Nutritional Status and Other Clinical Variables Are Associated to the Resting Energy Expenditure in Patients With Chronic Kidney Disease: A Validity Study

Samuel Ramos-Acevedo; Luis Rodríguez-Gómez; Sonia López-Cisneros; Ailema González-Ortiz; Ángeles Espinosa-Cuevas

doi:10.3389/fnut.2022.881719

Nutritional Status and Other Clinical Variables Are Associated to the Resting Energy Expenditure in Patients With Chronic Kidney Disease: A Validity Study

Front Nutr. 2022 May 18:9:881719. doi: 10.3389/fnut.2022.881719. eCollection 2022.

Authors

Samuel Ramos-Acevedo^{1

2}, Luis Rodríguez-Gómez¹, Sonia López-Cisneros¹, Ailema González-Ortiz³, Ángeles Espinosa-Cuevas^{1

4}

Affiliations

¹ Department of Nephrology and Mineral Metabolism, Instituto Nacional de Ciencias Médicas y Nutrición Salvador Zubirán, Mexico City, Mexico.
² Programa de Maestría y Doctorado en Ciencias Médicas y Odontológicas y de la Salud, Universidad Nacional Autónoma de México, Mexico City, Mexico.
³ Translational Research Center, Instituto Nacional de Pediatría, Mexico City, Mexico.
⁴ Department of Health Care, Universidad Autónoma Metropolitana, Mexico City, Mexico.

Abstract

Background: Estimating energy requirements (ER) is crucial for nutritional attention to chronic kidney disease (CKD) patients. Current guidelines recommend measuring ER with indirect calorimetry (IC) when possible. Due to clinical settings, the use of simple formulas is preferred. Few studies have modeled equations for estimating ER for CKD. Nevertheless, variables of interest such as nutritional status and strength have not been explored in these models. This study aimed to develop and validate a model for estimating REE in patients with CKD stages 3-5, who were not receiving renal replacement therapy (RTT), using clinical variables and comparing it with indirect calorimetry as the gold standard.

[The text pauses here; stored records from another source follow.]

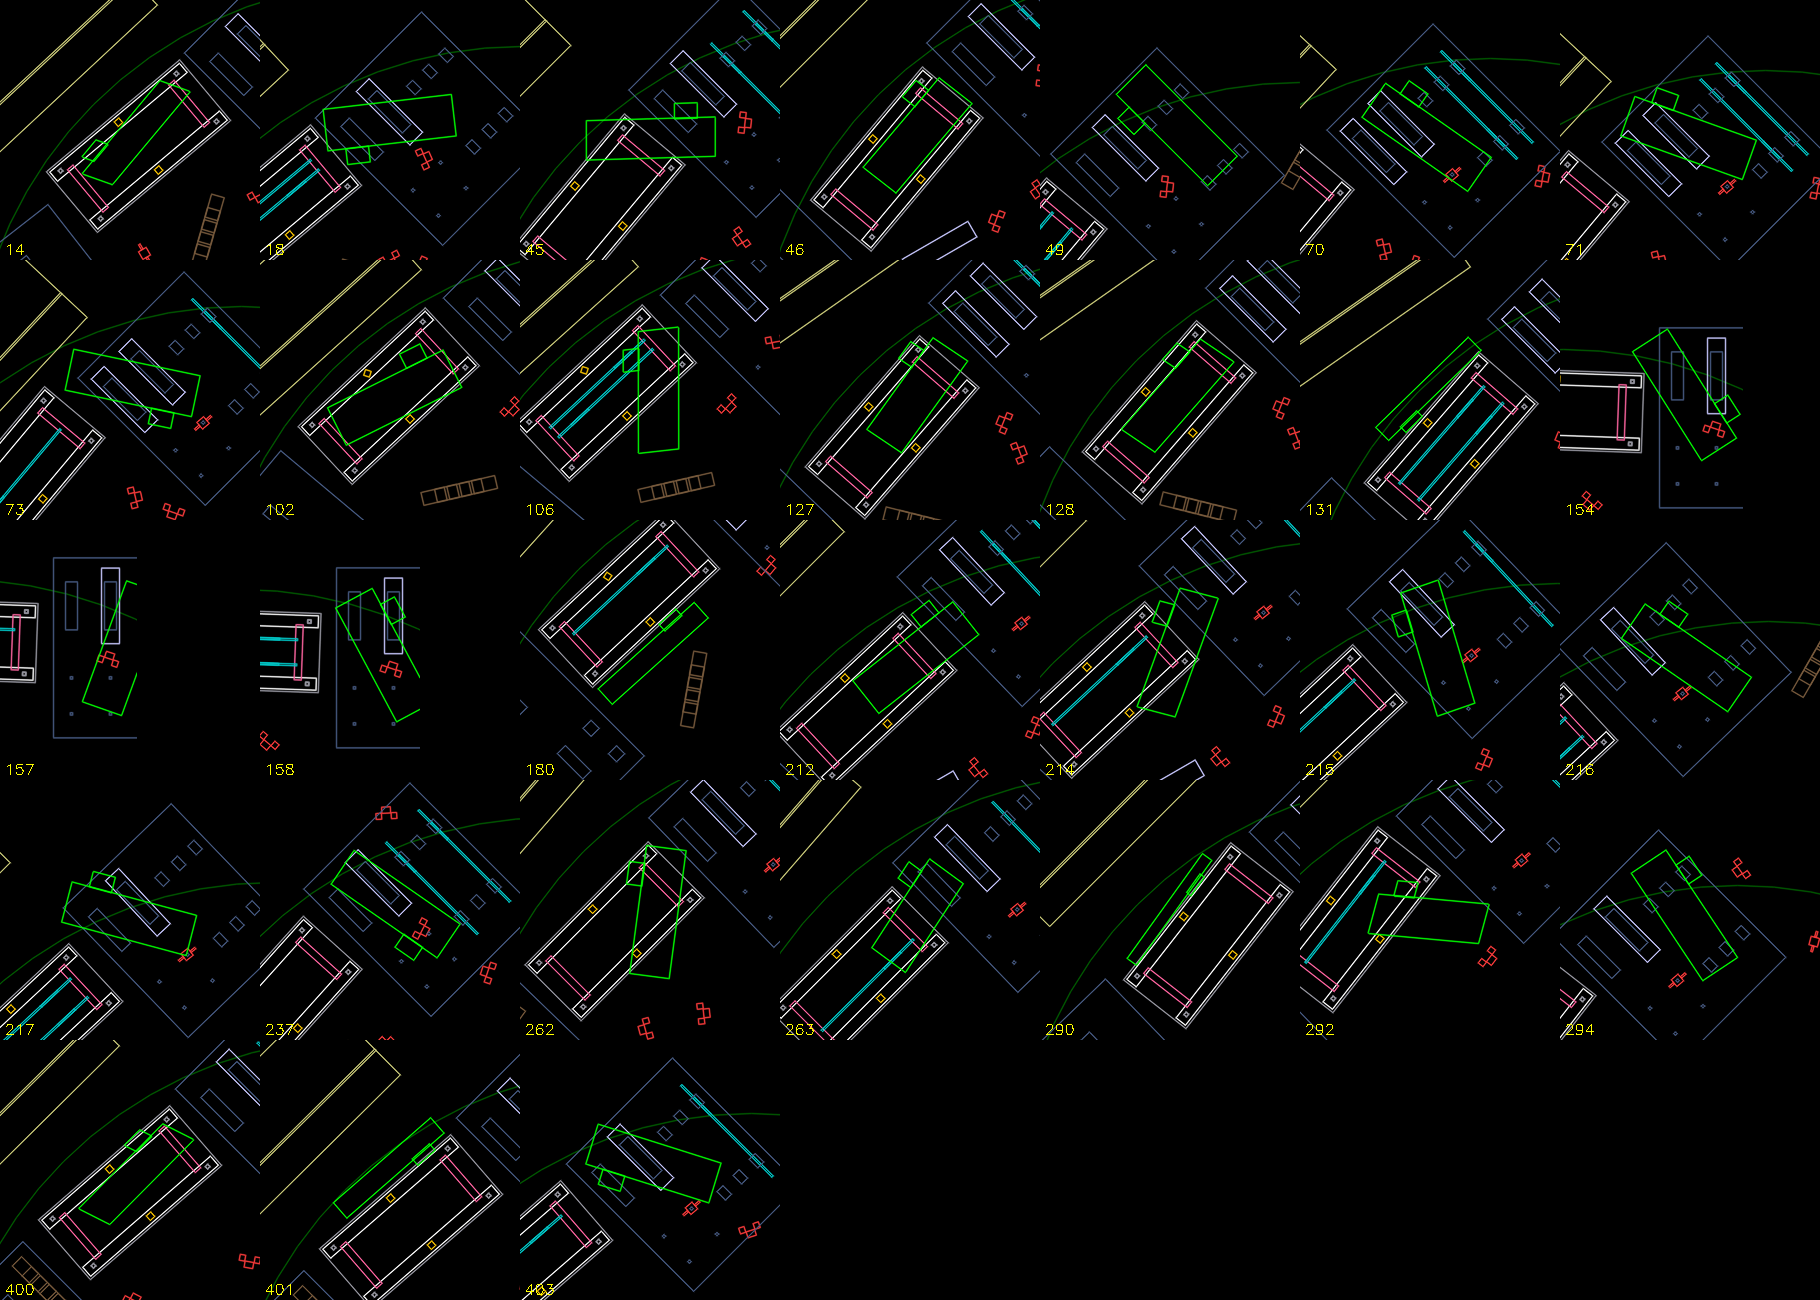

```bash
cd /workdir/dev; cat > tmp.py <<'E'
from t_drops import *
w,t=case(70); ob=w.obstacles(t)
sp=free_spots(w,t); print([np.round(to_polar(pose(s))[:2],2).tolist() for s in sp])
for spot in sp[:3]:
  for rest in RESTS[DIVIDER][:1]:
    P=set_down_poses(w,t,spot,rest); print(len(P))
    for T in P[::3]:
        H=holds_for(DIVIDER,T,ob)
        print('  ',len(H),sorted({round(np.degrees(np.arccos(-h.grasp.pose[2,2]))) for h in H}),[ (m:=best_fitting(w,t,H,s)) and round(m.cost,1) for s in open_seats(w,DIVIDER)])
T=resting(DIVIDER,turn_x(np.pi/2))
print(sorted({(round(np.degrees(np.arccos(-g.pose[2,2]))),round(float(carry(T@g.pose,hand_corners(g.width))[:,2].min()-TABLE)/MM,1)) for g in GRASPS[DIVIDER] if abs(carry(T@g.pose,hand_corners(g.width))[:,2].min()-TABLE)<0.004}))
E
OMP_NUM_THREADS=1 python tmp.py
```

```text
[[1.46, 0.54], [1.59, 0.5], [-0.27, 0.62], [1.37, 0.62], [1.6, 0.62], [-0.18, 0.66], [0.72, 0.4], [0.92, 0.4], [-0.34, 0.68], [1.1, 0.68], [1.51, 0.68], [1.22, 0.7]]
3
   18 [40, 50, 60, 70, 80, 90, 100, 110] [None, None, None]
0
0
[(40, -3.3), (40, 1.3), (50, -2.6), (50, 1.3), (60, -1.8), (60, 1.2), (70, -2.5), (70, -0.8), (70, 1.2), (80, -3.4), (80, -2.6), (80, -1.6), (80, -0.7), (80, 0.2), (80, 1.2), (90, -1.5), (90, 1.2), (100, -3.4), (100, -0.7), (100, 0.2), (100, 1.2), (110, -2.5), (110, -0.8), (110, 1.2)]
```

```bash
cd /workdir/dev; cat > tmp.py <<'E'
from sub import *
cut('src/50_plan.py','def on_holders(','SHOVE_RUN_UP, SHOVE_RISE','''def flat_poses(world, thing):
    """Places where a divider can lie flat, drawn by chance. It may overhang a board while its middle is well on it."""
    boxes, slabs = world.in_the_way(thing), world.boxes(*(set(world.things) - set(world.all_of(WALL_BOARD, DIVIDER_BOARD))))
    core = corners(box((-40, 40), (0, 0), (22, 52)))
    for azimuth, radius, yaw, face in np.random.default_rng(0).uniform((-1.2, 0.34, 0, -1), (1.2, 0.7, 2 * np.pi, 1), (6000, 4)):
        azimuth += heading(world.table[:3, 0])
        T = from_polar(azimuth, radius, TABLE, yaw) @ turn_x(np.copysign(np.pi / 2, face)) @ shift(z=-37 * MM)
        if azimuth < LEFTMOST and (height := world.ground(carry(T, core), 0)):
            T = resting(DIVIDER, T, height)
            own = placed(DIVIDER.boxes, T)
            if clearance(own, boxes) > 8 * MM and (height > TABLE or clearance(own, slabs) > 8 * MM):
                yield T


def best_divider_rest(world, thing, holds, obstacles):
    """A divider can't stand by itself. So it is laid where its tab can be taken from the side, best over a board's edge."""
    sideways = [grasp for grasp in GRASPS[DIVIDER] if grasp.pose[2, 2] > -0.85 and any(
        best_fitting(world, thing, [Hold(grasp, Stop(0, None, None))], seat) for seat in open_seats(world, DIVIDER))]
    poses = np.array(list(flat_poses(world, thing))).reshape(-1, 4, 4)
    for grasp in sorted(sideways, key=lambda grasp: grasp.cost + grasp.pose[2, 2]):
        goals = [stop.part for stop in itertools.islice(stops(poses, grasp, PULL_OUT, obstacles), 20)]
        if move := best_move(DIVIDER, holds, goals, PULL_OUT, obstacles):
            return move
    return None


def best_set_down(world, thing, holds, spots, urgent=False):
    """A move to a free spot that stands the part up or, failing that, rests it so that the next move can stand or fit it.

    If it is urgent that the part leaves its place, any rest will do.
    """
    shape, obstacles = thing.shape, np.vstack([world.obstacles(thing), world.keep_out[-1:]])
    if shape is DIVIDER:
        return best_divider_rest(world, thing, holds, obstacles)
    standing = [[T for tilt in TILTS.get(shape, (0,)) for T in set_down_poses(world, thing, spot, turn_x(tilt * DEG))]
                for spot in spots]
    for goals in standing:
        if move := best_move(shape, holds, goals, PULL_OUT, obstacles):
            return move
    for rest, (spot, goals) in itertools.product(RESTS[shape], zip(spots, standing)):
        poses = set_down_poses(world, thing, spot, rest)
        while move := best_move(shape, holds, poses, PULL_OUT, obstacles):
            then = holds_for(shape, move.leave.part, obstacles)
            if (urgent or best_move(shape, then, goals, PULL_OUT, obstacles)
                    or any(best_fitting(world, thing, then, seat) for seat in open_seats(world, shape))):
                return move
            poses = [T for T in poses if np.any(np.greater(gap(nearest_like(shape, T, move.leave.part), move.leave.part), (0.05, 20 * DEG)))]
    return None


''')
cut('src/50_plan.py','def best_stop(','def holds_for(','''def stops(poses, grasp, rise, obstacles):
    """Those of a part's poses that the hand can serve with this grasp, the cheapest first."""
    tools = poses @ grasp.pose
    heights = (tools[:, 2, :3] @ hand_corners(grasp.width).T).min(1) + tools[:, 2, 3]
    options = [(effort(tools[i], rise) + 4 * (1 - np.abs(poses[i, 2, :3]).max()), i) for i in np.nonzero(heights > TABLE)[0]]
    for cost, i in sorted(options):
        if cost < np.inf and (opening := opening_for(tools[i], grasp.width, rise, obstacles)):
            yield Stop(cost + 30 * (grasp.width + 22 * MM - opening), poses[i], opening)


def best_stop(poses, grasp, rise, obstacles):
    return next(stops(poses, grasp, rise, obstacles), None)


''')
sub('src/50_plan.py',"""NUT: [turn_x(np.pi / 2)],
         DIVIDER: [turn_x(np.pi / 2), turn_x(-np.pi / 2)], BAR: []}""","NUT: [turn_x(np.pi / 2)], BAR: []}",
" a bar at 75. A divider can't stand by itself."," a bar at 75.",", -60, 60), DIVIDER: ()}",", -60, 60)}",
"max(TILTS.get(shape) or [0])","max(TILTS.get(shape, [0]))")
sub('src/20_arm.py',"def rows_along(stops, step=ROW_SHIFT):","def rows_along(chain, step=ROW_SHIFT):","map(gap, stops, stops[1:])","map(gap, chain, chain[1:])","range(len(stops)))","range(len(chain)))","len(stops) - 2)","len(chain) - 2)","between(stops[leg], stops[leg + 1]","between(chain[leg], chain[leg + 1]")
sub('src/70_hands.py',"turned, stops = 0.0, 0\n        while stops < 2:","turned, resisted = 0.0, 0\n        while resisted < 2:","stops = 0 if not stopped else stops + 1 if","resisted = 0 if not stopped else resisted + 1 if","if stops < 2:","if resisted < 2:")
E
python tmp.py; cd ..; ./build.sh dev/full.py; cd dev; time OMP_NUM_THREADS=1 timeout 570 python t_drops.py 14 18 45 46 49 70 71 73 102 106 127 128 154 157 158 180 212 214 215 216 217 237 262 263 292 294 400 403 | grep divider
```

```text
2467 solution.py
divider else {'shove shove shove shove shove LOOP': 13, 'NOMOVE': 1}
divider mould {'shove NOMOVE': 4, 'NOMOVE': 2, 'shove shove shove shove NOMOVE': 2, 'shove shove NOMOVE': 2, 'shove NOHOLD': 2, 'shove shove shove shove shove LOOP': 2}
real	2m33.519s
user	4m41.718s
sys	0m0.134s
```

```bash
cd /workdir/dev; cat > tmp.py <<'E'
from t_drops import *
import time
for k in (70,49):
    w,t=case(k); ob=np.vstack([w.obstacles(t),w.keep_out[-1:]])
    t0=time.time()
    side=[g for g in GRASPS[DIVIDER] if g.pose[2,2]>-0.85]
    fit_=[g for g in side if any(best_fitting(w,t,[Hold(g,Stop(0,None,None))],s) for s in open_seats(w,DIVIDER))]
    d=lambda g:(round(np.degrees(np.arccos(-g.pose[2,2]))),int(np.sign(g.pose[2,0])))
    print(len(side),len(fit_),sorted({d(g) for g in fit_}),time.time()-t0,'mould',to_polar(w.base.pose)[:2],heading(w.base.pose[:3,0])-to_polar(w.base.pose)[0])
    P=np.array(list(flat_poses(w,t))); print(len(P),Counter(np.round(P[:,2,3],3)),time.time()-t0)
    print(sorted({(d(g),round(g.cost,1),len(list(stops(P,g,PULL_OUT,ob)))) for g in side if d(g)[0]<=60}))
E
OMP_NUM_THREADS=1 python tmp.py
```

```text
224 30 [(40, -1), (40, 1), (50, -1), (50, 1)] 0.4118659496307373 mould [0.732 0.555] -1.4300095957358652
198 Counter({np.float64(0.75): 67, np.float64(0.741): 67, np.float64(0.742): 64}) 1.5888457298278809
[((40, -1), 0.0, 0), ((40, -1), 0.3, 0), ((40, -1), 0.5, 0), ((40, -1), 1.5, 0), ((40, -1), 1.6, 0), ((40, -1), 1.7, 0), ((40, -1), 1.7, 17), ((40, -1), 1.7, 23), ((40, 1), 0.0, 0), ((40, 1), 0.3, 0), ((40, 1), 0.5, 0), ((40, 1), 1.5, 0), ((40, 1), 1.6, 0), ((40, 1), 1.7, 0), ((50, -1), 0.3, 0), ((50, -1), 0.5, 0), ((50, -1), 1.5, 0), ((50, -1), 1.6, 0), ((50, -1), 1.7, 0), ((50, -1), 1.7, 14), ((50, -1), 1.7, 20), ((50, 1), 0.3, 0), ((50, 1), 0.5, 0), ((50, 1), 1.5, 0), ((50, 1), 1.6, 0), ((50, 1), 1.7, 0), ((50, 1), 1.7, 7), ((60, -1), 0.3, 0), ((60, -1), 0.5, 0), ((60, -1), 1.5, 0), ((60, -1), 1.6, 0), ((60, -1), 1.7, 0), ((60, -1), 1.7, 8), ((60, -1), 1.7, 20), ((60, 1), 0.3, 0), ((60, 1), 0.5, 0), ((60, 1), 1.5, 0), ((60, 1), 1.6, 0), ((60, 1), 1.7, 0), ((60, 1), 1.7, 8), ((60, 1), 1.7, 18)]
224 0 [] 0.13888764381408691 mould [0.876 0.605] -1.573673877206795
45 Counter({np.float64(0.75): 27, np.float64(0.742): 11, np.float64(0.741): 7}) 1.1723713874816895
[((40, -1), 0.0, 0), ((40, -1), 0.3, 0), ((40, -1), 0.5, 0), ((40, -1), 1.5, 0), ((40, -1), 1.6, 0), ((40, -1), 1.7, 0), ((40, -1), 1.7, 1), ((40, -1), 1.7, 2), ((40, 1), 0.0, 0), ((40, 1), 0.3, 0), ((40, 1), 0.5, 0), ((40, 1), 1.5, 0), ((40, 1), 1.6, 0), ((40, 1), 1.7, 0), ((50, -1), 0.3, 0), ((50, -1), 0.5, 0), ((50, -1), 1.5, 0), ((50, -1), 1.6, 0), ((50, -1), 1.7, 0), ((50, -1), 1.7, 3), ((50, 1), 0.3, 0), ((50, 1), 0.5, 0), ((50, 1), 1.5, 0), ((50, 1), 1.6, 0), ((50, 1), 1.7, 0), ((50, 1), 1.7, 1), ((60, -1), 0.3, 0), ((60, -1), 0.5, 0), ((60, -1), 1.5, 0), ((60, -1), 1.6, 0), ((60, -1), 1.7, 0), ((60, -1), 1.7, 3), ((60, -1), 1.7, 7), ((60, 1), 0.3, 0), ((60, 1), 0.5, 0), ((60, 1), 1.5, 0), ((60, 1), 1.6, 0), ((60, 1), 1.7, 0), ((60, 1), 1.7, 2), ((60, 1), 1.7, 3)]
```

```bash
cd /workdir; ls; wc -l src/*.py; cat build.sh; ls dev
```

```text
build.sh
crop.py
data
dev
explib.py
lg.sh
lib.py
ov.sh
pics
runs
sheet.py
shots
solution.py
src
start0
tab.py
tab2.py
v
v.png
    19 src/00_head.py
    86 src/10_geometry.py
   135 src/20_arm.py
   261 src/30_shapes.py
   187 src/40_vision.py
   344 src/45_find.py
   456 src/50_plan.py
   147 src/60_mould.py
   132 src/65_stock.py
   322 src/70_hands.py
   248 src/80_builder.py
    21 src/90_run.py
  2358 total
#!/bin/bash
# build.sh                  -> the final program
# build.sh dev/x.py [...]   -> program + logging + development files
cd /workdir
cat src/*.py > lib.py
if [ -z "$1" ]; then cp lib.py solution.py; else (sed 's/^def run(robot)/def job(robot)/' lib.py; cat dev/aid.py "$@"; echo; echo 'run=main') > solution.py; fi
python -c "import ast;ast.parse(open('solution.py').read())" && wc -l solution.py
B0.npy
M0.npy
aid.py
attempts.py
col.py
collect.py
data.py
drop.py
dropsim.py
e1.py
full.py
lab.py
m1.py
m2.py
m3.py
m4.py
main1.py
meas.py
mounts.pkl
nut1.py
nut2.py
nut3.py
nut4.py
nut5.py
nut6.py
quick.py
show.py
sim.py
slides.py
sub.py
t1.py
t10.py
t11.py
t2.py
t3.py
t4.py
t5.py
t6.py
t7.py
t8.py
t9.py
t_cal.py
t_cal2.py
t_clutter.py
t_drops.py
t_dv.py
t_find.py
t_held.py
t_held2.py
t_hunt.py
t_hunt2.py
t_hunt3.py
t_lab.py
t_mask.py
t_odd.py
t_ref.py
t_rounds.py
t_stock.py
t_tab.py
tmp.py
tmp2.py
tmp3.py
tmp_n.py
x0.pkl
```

Methods: In this study 80 patients with CKD participated. Indirect calorimetry (IC) was performed in all patients. The calorimeter analyzed metabolic measurements every minute for 15 min after autocalibration with barometric pressure, temperature, and humidity. Bioelectrical Impedance Analysis (BIA) was performed. Fat-free mass (FFM) was registered among other bioelectrical components. Handgrip strength (HGS) was evaluated and an average of 3 repetitions was recorded. Nutritional status was assessed with the subjective global assessment (SGA). Patients categorized as B or C were then considered as having malnutrition.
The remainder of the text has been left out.